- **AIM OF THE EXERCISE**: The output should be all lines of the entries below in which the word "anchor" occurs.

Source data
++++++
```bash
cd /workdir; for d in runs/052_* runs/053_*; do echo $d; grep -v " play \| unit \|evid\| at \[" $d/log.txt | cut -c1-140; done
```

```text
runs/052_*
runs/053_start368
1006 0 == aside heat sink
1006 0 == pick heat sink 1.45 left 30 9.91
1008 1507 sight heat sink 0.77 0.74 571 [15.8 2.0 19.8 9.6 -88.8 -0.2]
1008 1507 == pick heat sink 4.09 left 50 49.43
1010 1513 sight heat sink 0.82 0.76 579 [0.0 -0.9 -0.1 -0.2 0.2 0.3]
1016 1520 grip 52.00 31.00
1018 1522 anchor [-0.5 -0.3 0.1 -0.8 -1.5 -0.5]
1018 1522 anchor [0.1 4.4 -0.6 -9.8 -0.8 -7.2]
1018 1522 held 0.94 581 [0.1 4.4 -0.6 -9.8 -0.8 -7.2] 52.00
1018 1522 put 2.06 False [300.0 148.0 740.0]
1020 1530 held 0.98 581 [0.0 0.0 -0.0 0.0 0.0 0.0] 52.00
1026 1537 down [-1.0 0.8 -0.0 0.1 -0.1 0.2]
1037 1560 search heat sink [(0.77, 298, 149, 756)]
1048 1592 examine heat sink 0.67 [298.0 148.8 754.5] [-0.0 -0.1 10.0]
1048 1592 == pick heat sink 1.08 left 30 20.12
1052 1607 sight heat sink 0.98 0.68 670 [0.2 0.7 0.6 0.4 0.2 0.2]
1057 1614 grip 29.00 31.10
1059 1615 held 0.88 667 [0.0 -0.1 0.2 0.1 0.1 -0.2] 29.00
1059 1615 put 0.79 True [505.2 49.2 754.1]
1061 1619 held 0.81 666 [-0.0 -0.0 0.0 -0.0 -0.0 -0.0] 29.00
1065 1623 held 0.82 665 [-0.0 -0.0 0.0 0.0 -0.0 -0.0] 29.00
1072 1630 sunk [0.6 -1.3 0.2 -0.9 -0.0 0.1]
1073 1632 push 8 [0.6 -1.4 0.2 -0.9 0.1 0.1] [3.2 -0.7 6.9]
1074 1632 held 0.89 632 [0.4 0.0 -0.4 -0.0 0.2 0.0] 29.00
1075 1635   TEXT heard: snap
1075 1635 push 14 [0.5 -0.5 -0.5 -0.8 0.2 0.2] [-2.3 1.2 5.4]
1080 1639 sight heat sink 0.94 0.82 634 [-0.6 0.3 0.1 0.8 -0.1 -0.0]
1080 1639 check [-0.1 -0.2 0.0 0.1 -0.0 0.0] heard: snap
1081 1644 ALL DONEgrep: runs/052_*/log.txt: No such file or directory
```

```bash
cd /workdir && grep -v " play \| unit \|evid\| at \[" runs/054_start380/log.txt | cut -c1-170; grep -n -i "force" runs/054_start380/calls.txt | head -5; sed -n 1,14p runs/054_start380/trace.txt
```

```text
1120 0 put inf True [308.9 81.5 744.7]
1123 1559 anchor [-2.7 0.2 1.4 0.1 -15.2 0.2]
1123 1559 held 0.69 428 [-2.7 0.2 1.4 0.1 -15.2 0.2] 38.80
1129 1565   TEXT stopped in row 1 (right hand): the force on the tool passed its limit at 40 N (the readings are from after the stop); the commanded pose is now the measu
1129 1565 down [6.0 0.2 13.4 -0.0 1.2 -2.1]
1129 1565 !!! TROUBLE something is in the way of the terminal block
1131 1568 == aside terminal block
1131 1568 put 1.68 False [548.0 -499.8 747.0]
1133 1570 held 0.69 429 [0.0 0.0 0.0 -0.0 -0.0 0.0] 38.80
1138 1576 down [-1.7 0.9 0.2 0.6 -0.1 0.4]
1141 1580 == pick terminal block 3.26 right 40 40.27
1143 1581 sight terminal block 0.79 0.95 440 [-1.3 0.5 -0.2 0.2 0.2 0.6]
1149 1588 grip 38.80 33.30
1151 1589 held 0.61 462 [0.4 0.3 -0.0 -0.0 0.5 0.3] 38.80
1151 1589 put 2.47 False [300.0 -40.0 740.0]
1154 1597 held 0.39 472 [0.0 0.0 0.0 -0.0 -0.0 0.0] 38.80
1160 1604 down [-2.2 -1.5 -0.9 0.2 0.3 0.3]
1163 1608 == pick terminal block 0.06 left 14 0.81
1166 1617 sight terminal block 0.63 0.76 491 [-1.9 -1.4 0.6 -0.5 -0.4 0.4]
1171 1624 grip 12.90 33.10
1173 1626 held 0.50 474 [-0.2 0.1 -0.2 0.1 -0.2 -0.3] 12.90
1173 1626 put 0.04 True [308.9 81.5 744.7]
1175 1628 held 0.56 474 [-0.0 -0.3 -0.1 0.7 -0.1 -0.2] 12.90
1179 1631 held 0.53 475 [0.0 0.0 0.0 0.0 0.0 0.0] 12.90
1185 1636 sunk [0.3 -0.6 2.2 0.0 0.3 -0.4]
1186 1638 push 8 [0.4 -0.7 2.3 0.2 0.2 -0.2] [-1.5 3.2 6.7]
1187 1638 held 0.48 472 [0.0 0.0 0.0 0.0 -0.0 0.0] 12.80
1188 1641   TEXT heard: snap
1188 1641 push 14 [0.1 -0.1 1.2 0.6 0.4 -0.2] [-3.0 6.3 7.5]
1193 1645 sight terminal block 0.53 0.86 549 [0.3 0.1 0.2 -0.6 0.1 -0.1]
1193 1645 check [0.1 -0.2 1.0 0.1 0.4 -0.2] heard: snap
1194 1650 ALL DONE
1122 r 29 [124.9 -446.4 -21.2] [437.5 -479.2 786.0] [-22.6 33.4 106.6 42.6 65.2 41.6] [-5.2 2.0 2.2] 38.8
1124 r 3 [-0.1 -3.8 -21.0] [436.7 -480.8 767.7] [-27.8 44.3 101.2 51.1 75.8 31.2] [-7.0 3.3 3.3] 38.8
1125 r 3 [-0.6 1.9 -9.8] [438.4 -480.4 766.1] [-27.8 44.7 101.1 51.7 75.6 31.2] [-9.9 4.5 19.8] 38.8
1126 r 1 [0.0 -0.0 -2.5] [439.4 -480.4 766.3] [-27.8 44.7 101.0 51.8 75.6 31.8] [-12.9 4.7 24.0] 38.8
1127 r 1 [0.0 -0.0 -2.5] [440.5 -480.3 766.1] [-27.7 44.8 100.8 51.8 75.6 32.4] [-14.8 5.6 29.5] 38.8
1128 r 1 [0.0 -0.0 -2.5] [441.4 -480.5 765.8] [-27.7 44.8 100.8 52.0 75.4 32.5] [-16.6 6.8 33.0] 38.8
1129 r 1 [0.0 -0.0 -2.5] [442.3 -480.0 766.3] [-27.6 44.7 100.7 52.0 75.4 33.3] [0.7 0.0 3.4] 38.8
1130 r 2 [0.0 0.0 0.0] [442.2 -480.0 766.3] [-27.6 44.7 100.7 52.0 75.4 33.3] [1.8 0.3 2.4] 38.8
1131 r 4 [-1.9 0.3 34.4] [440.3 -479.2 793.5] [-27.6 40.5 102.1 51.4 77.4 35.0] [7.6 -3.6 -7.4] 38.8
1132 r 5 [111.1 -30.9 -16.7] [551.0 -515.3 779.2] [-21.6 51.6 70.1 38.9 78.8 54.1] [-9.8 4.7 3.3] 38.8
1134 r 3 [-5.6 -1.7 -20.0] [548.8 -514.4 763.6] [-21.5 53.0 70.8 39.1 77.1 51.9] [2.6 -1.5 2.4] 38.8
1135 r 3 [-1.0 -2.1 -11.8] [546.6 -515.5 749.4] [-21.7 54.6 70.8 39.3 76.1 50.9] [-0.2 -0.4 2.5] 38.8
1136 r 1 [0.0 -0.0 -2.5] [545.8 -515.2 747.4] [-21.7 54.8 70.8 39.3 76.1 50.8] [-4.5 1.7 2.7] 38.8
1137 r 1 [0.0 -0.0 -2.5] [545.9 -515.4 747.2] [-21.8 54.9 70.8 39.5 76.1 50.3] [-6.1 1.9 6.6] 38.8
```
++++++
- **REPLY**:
1018 1522 anchor [-0.5 -0.3 0.1 -0.8 -1.5 -0.5]
1018 1522 anchor [0.1 4.4 -0.6 -9.8 -0.8 -7.2]
1123 1559 anchor [-2.7 0.2 1.4 0.1 -15.2 0.2]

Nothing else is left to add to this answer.